AFRIQUE/SOMALIE - Mgr Bertin : l’espérance est le début d'un processus de dialogue et de démocratisation

jeudi, 4 novembre 2021 politique   démocratie   dialogue  

Mogadiscio (Agence Fides) - "Je rencontre parfois des personnes qui me demandent : après tant d'années, comment pouvez-vous encore espérer que la situation en Somalie va changer ?" Et je réponds que quelque chose est en train de bouger ces derniers mois, mais, surtout, que j'espère encore parce que j'ai foi en Dieu et que la foi me permet de croire que l'homme a été créé à son image et à sa ressemblance et qu'il est donc capable de revenir à la raison. Après 30 ans de grave instabilité et de guerres, ainsi que de tentatives politiques ratées, Mgr Giorgio Bertin, Administrateur Apostolique de Mogadiscio et Évêque de Djibouti, partage avec l'Agence Fides sa confiance en Dieu, espérant un embryon de processus de démocratisation en Somalie. L’Évêque, présent en Somalie depuis les années 1970 jusqu'à la chute de Siad Barre, rapporte : "La situation est toujours tendue. Nous pouvons tout de même garder un optimisme prudent car un accord a mûri entre le président sortant Abdullaih Mohamed dit 'Farmajo' et le premier ministre Mohamed Hussein Roble et le processus électoral qui devrait aboutir à l'élection d'un nouveau président". Il poursuit : "Bien sûr, nous sommes loin du but, une fois l'assemblée parlementaire formée, elle devrait se réunir pour élire le président. Pour autant que je sache, il n'a pas encore été possible de le convoquer, même si j'ai entendu ces derniers jours des rumeurs de célébrations de la réélection imminente de "Farmajo". Il s'agit de rumeurs qui, à mon avis, font en réalité référence à sa réélection. À moins que quelque chose d'exceptionnel ne se soit déjà produit et qu'ils ne le signalent toujours pas".

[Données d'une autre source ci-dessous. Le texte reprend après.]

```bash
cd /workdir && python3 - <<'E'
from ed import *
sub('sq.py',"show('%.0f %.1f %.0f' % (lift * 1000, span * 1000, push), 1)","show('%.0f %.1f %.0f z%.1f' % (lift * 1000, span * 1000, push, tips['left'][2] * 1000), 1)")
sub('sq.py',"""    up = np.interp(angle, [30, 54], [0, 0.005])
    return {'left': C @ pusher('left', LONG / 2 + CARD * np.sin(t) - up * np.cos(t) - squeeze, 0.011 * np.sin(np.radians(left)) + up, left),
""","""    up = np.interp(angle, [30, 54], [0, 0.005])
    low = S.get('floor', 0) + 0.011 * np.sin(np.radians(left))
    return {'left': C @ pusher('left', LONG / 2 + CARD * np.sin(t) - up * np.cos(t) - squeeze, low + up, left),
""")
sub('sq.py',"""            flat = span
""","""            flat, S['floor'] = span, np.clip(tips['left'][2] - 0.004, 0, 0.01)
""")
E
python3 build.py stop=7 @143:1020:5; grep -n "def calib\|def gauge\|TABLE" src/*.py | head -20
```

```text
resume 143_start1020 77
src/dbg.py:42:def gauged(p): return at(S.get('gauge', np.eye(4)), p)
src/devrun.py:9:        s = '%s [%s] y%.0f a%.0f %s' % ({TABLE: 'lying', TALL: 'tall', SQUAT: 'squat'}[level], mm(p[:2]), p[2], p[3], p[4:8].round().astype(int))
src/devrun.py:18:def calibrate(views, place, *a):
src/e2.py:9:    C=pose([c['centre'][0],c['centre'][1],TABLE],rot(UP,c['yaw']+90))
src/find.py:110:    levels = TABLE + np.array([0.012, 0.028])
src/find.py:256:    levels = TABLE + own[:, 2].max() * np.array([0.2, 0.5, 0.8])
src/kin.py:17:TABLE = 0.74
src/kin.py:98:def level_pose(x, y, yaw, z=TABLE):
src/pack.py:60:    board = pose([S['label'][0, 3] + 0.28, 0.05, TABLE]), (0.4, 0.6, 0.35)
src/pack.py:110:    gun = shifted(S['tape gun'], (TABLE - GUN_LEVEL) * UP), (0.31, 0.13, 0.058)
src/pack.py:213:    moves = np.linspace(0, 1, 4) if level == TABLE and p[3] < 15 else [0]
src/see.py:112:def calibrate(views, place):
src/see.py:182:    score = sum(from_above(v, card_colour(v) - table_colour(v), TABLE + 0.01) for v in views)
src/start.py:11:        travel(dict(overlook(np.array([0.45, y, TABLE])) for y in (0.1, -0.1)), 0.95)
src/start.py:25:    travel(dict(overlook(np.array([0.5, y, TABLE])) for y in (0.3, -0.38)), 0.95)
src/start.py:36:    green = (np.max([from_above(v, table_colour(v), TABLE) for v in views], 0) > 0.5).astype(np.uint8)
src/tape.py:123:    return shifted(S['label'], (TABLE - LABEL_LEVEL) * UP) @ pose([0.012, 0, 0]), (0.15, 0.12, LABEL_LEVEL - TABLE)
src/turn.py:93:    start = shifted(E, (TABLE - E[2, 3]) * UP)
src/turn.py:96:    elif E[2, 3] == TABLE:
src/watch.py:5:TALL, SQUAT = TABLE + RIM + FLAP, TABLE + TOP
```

L'incertitude, l'absence de nouvelles confirmées, l'instabilité, reflètent clairement le moment politique que traverse la Somalie : "Il aurait dû y avoir des élections pour l'assemblée parlementaire", rappelle Monseigneur Bertin - mais tout doit passer par un long processus d'équilibres très délicats. Comme je l'ai dit à plusieurs reprises, le suffrage universel est encore impensable ici parce qu'il est impossible de garantir la sécurité dans les zones rurales qui sont contrôlées par al Shabab, mais aussi parce que nous avons plus de 2,5 millions de personnes déplacées à l'intérieur et un million à l'extérieur. Comment les faire participer ? Comment les enregistrer ? C'est une tâche énorme et impossible pour le moment. Ce serait une tâche ardue, même pour des pays plus sûrs et plus développés. Il est bon, cependant de procéder au moins avec un électorat plus large comparé au passé, c'est un pas en avant".
De nombreux intérêts internationaux gravitent autour de la Somalie et dicteront également l'agenda politique des prochains mois. "Il sera important de comprendre comment les acteurs internationaux qui ont beaucoup d'influence ici vont bouger, ce ne sont pas seulement les Somaliens qui sont décisifs dans le processus politique interne. Des pays comme le Qatar, l'Arabie saoudite, les Émirats arabes unis, sans oublier la Turquie, ont des intérêts et des influences prédominants. Il y aura ensuite d'autres acteurs, comme l'UE et les États-Unis, qui pourront avoir des préférences politiques. L'espoir, en tout cas, est toujours le même : qu'un président soit élu, qu'un gouvernement soit formé le plus rapidement possible et que chacun se mette au service de son pays, des intérêts communs, notamment pour les plus défavorisés de notre société. Nous espérons également qu'il y aura un véritable dialogue avec les opposants afin de faire revivre une nation qui, pour l'instant, n'est un pays que sur le papier, car elle ne fonctionne pas comme tel. Pour vous dire la vérité, je n'ai pas beaucoup d'éléments pour dire que c'est le bon moment, j'en ai vu beaucoup. De manière réaliste, je pense qu'il pourrait arriver qu'au moins Mogadiscio trouve une plus grande sécurité et des institutions plus fortes et que, compte tenu de ce qui s'est passé dans le passé, ils prennent au sérieux la situation, qui est dramatique depuis 30 ans.